On Saturday, I ran my Fate game, Tales from the Arco.

When last we left the adventurers, Garosh and Symon had recovered a powerful and dangerous artifact from Fennel Mostick, and turned it over to Mauriss Shadowriver of Agency Y in exchange for certain material goods.

This week, Andy (Garosh) brought a friend of his from out of town to join us.

We started late, and then the friend spent about an hour drawing up a character and asking questions. Fate character creation needs to take less than 15 minutes for one-shots. If you can’t figure out who you are by then, start playing and make it up as you go along. He also went, in my opinion, backwards, starting with stunts instead of his high concept and name. I assure you, if you know your high concept and trouble, the rest of your aspects and stunts will fall into place. Going the other way feels very much like someone who is looking to make a mechanical advantage. There was also the issue of him trying to build a character who was very much like Symon, but shadier. That was less of a concern to me, though– Symon is a much more interesting PC, if only because of his curse, and the fact that Kyle role-plays that curse well, every session.

Anyway, I finally told him that I was going to let him keep working on his PC while I started my regular players.

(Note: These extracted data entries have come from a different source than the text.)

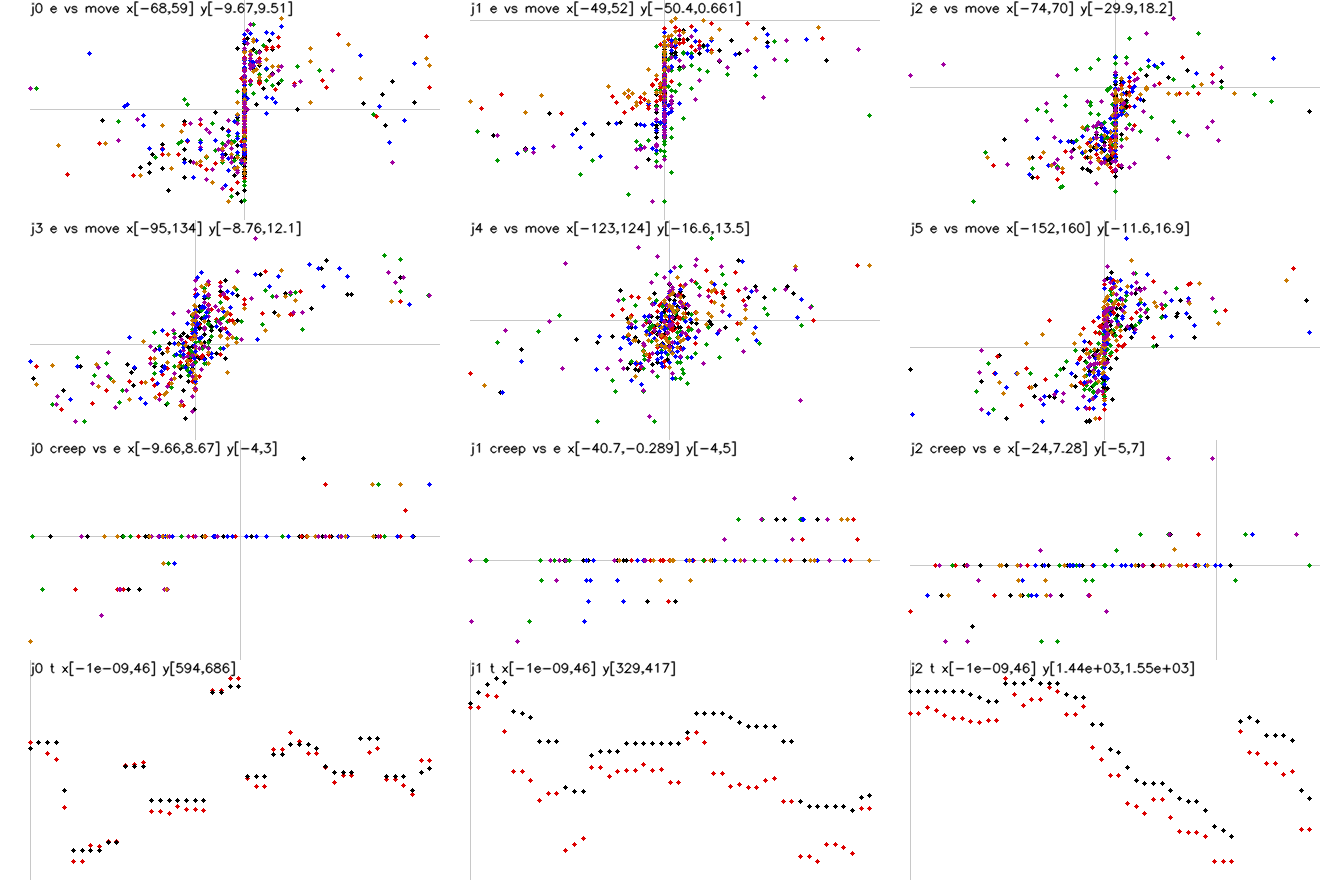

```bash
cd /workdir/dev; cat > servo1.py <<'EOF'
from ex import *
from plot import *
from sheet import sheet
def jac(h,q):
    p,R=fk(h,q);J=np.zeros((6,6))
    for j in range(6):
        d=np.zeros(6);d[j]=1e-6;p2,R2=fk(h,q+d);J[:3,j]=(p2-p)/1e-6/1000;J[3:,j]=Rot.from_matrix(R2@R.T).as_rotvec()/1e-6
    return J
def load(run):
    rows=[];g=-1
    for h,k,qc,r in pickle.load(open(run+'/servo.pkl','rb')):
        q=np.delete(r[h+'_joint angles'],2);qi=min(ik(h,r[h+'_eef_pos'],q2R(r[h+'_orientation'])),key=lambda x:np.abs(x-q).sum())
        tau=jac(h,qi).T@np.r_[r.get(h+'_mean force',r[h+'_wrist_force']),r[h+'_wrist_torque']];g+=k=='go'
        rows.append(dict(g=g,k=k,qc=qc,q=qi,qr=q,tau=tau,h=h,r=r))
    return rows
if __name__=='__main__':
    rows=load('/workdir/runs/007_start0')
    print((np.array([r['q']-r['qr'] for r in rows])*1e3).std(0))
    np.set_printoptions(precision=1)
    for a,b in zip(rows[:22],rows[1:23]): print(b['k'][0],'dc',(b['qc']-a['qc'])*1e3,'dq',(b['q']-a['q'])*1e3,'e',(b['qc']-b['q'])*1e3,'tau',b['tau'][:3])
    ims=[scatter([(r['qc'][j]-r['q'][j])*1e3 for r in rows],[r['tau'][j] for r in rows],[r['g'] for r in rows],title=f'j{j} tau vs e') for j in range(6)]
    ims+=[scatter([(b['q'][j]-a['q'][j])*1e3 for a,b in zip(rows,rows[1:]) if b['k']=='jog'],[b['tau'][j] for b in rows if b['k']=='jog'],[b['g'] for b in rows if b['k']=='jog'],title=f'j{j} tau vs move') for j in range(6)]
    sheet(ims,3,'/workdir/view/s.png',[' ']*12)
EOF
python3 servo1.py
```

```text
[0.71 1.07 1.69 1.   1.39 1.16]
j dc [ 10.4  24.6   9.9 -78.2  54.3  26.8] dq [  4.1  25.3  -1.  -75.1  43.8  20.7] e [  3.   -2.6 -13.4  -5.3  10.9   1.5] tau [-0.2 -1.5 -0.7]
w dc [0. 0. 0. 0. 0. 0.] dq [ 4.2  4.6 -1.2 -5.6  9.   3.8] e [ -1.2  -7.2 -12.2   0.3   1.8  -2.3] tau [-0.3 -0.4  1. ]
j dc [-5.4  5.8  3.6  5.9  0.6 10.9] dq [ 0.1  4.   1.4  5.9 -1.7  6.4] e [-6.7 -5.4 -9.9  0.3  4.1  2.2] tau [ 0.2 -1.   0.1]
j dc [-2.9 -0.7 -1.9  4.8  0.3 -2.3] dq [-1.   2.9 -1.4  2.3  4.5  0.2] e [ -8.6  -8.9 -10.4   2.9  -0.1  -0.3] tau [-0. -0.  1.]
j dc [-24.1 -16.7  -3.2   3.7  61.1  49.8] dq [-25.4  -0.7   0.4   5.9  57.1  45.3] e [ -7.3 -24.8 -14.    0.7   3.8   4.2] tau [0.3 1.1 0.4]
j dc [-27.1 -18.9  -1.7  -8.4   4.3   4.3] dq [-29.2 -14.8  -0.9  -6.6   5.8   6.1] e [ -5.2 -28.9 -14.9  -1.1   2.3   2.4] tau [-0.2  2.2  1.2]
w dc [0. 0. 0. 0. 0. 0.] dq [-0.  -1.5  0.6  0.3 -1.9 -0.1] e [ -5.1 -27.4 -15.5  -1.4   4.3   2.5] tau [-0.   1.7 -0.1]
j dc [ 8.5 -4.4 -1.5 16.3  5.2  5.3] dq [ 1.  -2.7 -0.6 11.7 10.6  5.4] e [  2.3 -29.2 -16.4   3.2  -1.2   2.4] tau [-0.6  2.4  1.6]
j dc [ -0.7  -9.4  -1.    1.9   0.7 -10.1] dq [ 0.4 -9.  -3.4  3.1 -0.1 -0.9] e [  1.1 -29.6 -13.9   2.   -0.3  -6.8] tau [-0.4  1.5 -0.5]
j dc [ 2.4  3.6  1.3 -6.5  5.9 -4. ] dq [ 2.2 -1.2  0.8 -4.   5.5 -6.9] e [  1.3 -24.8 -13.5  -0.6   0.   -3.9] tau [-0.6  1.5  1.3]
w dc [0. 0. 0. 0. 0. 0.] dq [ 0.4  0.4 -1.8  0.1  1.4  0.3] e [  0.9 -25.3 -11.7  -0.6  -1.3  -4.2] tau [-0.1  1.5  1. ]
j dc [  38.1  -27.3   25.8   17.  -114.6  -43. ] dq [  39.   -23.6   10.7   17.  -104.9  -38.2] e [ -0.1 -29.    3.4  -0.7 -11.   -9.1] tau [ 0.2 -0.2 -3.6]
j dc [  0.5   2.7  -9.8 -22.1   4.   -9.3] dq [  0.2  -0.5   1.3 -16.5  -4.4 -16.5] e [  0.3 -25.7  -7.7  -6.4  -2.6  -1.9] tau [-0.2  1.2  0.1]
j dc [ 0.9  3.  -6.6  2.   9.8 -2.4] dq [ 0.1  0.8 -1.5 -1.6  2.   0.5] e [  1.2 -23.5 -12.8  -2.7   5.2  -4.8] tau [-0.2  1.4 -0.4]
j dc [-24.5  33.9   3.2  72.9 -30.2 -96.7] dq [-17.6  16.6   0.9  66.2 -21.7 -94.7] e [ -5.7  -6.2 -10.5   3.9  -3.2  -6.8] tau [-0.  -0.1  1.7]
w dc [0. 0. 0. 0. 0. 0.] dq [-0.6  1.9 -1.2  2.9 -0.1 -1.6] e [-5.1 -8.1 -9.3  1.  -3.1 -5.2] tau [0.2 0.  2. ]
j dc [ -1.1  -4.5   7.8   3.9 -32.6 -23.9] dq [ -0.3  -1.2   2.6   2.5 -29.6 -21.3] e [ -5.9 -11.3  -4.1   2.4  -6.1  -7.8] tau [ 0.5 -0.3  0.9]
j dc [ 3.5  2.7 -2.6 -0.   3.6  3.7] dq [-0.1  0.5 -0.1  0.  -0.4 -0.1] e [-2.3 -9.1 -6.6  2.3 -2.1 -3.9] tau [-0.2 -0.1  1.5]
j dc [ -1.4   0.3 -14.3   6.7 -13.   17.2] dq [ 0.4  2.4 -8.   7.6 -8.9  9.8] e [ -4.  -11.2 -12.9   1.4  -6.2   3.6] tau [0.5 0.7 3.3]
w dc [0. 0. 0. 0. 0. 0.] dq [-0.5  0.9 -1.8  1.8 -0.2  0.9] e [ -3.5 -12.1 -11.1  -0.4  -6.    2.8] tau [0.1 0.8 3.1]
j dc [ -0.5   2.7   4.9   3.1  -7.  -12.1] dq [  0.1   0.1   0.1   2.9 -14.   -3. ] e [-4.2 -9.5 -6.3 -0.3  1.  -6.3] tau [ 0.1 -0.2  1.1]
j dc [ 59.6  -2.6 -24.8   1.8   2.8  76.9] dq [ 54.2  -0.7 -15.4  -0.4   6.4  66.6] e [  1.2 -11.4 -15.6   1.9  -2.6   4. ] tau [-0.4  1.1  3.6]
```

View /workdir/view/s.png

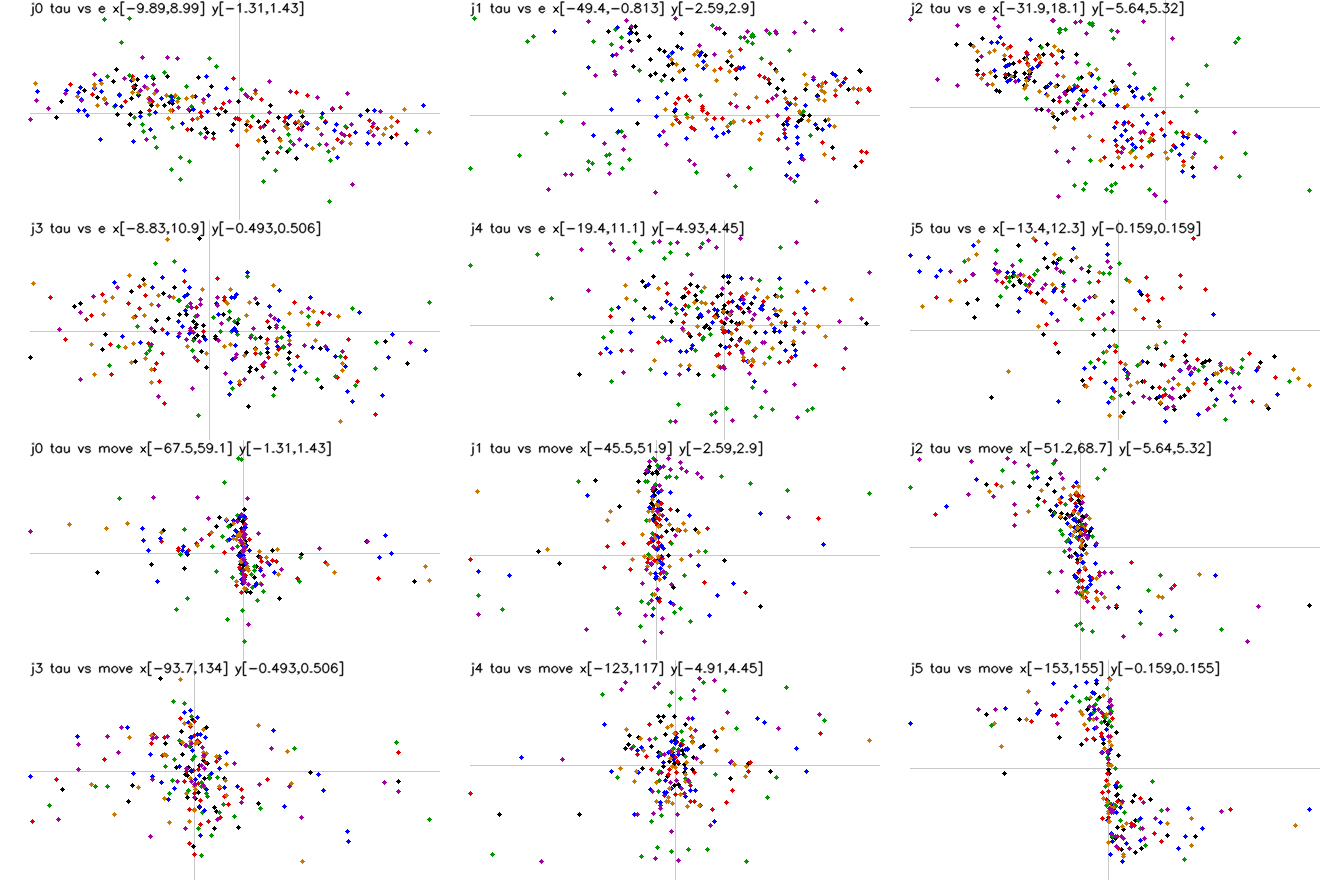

The PCs received from Mauriss two entry tickets to the Bluescarp Cliffball Championship– one contestant, one coach, and a note suggesting that there’s an artifact to be had, worthy of a bounty. They attended the event, ran into an old friend or three (the new PC, plus Belle Juniper and Rathnor, among others). Belle was coaching Olaff, a merchant from the Snowmelt district, while Rathnor was competing as one of the athletes. The favored to win contestant is Gillian Bluescarp, whose sense of balance is impeccable. Insults between Rathnor and Garosh are traded, almost-friendly barbs about each others’ family and carnal relations.

During the dinner reception, Garosh discovered that the soup– which none of the veteran players from the previous year had consumed– was poisoned. He threw it at Olaff, who ducked, which meant the soup landed in Belle’s face. She ducked out onto the balcony while Symon dashed out there to remove the poisoned soup from his system.

As she was wiping her face off, Symon greets her and, lowering her handkerchief, she looks up at him…. and for the first time, he sees her face, unmasked.

Belle Juniper’s face bears hideous burn scars around her eyes and forehead.

He startles for a moment, and she quickly turns away, embarrassed. They exchange pleasantries for a bit, and he reaches into his jacket to get a handkerchief for a moment of gallantry. His fingertips brush the White Rose, and he does… something… to learn her Trouble. Satisfied, and perhaps a bit pitying, he leaves to catch Garosh before the barbarian goes to bed. The competition, after all, starts at midnight.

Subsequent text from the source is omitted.